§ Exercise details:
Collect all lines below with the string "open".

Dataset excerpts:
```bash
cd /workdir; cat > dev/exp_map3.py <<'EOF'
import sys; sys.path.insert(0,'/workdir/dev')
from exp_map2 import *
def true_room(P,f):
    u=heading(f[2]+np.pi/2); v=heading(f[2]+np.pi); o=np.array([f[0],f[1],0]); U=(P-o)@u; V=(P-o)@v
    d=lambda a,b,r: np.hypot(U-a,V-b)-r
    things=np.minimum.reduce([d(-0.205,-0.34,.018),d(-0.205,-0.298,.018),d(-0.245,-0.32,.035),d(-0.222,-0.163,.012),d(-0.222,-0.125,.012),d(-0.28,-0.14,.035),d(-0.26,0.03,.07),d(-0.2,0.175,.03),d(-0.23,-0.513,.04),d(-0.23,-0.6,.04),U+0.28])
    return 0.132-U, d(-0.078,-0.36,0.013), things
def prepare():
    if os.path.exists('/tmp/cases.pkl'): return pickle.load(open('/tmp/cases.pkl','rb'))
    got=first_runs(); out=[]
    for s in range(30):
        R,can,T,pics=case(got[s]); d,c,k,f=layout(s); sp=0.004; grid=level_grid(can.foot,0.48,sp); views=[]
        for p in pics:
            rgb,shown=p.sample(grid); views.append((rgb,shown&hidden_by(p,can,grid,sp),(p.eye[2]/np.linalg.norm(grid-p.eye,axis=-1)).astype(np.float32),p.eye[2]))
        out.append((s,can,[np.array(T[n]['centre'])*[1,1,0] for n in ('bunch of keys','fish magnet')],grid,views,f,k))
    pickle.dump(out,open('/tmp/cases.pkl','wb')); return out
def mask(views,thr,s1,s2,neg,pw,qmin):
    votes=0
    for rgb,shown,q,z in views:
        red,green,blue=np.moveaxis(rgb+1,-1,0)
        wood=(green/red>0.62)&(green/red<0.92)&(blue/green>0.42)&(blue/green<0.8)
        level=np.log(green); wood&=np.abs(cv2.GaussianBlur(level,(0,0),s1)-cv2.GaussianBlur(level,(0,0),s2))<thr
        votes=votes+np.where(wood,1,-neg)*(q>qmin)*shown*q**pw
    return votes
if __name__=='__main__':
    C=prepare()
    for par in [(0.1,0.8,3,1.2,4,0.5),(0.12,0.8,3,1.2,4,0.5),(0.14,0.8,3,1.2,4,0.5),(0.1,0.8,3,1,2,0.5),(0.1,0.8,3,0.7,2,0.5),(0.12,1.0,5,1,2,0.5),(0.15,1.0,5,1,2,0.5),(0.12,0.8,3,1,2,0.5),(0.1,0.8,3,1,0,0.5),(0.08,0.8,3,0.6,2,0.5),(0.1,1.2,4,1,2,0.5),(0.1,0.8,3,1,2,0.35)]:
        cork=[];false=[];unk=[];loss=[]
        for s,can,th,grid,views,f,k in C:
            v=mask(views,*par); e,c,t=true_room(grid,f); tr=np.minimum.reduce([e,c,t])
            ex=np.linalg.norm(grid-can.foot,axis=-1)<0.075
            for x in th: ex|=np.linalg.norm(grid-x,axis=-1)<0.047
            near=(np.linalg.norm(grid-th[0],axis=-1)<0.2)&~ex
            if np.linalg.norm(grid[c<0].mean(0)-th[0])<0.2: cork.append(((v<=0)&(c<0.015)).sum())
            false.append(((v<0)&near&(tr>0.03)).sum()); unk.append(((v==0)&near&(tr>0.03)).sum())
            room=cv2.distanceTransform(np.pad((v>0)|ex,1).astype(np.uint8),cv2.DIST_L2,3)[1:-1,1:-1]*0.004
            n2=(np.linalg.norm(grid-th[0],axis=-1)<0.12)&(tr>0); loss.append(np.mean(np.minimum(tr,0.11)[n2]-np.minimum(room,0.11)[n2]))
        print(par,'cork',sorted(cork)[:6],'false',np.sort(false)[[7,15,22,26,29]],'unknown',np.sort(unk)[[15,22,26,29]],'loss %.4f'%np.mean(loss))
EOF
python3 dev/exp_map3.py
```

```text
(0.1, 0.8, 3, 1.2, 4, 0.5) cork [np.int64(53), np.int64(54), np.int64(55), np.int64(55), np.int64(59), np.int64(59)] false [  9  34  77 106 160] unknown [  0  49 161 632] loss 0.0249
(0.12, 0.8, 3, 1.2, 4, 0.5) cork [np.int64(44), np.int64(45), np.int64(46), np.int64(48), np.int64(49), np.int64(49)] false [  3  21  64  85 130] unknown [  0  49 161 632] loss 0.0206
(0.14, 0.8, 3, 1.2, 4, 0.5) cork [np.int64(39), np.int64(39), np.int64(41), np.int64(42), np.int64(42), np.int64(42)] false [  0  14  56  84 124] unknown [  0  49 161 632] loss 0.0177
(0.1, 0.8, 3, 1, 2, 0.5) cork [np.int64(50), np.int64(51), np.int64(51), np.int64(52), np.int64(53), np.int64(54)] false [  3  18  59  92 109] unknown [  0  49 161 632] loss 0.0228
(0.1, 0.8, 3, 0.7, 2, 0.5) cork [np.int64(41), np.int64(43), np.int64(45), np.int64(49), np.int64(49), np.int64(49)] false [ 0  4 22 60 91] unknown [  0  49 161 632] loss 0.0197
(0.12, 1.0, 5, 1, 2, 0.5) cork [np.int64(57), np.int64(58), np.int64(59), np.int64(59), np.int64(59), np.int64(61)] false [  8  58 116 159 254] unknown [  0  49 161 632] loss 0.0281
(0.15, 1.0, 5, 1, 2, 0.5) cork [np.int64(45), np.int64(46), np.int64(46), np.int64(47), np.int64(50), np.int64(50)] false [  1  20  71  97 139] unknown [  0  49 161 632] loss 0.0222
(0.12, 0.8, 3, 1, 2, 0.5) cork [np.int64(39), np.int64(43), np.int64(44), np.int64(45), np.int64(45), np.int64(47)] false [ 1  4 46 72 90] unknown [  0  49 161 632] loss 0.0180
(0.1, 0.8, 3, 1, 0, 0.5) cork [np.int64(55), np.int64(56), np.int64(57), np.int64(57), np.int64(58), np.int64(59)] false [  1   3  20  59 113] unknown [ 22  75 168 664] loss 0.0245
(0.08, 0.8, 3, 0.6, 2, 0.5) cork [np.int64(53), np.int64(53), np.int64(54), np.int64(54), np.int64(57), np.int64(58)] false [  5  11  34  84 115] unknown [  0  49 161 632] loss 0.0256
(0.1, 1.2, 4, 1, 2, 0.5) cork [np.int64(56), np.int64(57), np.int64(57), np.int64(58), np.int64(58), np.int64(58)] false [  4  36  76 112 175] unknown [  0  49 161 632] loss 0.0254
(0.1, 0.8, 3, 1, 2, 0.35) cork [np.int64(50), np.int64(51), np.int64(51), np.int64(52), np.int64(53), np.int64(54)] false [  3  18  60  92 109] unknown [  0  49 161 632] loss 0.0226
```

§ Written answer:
    if os.path.exists('/tmp/cases.pkl'): return pickle.load(open('/tmp/cases.pkl','rb'))
    pickle.dump(out,open('/tmp/cases.pkl','wb')); return out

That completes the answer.